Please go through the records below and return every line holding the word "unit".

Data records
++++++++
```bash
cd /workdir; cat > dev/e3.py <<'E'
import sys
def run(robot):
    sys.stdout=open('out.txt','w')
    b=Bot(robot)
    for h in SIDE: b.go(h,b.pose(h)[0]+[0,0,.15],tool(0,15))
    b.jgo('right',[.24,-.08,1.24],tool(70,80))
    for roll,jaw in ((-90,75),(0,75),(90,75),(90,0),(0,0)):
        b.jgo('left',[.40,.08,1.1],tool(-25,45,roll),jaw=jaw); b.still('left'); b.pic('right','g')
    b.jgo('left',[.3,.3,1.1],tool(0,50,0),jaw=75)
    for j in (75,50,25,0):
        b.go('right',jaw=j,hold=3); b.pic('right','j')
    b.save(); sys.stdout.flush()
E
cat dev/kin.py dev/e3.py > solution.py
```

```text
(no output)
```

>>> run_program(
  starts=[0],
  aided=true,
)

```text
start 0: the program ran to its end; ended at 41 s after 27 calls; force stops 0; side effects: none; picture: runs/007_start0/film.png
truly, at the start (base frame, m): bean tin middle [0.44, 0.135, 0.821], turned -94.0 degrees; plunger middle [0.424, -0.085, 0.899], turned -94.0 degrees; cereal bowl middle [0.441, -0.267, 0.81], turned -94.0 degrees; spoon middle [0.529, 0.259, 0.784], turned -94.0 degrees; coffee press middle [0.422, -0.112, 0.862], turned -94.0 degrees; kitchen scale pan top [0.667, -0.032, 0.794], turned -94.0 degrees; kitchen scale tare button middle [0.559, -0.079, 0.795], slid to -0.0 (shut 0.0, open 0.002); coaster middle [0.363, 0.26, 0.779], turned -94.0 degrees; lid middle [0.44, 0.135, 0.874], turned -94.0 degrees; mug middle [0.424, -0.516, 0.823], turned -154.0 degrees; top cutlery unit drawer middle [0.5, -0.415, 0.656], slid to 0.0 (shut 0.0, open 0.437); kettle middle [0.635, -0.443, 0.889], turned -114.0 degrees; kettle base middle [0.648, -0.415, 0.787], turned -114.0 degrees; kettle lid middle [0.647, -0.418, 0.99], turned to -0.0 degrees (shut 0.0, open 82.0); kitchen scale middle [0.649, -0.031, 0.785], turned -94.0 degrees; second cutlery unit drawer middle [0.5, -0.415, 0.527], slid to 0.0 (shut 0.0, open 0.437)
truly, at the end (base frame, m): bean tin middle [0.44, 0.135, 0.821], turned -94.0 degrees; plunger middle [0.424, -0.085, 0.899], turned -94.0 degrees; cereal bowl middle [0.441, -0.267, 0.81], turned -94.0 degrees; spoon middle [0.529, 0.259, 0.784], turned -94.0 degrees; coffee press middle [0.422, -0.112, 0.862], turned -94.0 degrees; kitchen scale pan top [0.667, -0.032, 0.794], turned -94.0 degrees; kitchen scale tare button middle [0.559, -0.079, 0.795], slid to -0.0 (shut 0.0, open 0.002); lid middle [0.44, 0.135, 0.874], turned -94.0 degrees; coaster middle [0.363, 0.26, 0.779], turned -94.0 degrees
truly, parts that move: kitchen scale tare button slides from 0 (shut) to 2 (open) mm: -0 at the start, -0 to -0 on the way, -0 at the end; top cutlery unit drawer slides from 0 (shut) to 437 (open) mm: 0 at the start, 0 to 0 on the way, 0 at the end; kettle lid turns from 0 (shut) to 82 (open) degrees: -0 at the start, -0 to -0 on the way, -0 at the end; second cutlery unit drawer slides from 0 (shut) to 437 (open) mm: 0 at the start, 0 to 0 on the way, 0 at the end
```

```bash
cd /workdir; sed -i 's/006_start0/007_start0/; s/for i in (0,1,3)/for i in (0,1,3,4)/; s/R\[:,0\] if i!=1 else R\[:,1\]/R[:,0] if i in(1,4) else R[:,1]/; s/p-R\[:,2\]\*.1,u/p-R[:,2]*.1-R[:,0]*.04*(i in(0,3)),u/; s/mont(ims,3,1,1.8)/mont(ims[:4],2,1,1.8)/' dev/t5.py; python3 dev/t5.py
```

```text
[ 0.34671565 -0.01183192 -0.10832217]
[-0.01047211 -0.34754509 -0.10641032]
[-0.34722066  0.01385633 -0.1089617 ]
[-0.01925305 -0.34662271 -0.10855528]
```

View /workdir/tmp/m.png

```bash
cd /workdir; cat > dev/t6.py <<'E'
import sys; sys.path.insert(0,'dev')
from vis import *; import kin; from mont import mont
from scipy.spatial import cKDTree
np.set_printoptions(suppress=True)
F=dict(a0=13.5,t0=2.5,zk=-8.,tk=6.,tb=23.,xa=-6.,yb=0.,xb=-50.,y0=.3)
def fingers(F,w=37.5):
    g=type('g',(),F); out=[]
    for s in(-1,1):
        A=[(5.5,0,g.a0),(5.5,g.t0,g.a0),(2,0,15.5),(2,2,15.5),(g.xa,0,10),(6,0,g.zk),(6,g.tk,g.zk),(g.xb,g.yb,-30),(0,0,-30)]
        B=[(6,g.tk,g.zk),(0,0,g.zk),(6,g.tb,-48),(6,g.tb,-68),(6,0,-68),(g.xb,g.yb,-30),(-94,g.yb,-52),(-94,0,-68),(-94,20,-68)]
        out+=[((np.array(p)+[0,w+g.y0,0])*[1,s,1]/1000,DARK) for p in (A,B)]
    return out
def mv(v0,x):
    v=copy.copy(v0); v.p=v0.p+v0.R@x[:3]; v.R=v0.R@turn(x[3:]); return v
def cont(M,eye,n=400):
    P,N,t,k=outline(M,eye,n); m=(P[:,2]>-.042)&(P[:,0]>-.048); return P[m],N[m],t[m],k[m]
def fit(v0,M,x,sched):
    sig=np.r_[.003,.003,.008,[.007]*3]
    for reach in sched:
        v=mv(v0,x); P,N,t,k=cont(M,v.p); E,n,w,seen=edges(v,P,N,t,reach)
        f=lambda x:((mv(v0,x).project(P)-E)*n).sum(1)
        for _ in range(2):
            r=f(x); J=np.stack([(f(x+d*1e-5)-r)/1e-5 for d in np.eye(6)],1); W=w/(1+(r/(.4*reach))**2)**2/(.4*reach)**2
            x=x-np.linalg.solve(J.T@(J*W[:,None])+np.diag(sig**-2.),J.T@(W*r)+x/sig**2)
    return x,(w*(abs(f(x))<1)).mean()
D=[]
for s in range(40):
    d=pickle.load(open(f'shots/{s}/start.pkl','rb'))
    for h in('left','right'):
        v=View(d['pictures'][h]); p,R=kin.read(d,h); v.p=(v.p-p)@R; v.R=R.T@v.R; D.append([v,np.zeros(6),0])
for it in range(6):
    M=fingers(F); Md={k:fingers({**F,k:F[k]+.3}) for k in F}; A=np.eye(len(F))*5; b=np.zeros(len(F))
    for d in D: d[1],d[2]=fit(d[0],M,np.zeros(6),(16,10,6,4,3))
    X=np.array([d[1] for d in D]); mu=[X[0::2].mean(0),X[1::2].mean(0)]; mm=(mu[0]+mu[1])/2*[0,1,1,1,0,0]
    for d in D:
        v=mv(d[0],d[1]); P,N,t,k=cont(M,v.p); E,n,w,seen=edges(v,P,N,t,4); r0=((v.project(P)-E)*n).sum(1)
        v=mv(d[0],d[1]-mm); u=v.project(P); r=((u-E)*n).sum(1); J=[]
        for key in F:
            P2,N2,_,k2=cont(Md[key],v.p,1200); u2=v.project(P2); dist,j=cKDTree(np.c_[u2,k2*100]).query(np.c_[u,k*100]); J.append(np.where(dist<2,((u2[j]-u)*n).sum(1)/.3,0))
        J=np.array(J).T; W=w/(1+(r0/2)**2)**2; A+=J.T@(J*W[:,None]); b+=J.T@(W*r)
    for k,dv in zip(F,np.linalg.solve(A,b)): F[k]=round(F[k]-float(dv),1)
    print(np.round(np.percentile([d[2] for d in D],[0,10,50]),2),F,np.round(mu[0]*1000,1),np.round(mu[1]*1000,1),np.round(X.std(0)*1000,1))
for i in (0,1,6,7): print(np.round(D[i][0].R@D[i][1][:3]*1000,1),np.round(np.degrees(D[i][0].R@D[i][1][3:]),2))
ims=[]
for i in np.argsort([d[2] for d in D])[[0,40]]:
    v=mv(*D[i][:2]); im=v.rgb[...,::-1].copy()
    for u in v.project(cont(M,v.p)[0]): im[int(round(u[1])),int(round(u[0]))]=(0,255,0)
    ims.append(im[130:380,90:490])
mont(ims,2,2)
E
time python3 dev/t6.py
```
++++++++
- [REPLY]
truly, at the start (base frame, m): bean tin middle [0.44, 0.135, 0.821], turned -94.0 degrees; plunger middle [0.424, -0.085, 0.899], turned -94.0 degrees; cereal bowl middle [0.441, -0.267, 0.81], turned -94.0 degrees; spoon middle [0.529, 0.259, 0.784], turned -94.0 degrees; coffee press middle [0.422, -0.112, 0.862], turned -94.0 degrees; kitchen scale pan top [0.667, -0.032, 0.794], turned -94.0 degrees; kitchen scale tare button middle [0.559, -0.079, 0.795], slid to -0.0 (shut 0.0, open 0.002); coaster middle [0.363, 0.26, 0.779], turned -94.0 degrees; lid middle [0.44, 0.135, 0.874], turned -94.0 degrees; mug middle [0.424, -0.516, 0.823], turned -154.0 degrees; top cutlery unit drawer middle [0.5, -0.415, 0.656], slid to 0.0 (shut 0.0, open 0.437); kettle middle [0.635, -0.443, 0.889], turned -114.0 degrees; kettle base middle [0.648, -0.415, 0.787], turned -114.0 degrees; kettle lid middle [0.647, -0.418, 0.99], turned to -0.0 degrees (shut 0.0, open 82.0); kitchen scale middle [0.649, -0.031, 0.785], turned -94.0 degrees; second cutlery unit drawer middle [0.5, -0.415, 0.527], slid to 0.0 (shut 0.0, open 0.437)
truly, parts that move: kitchen scale tare button slides from 0 (shut) to 2 (open) mm: -0 at the start, -0 to -0 on the way, -0 at the end; top cutlery unit drawer slides from 0 (shut) to 437 (open) mm: 0 at the start, 0 to 0 on the way, 0 at the end; kettle lid turns from 0 (shut) to 82 (open) degrees: -0 at the start, -0 to -0 on the way, -0 at the end; second cutlery unit drawer slides from 0 (shut) to 437 (open) mm: 0 at the start, 0 to 0 on the way, 0 at the end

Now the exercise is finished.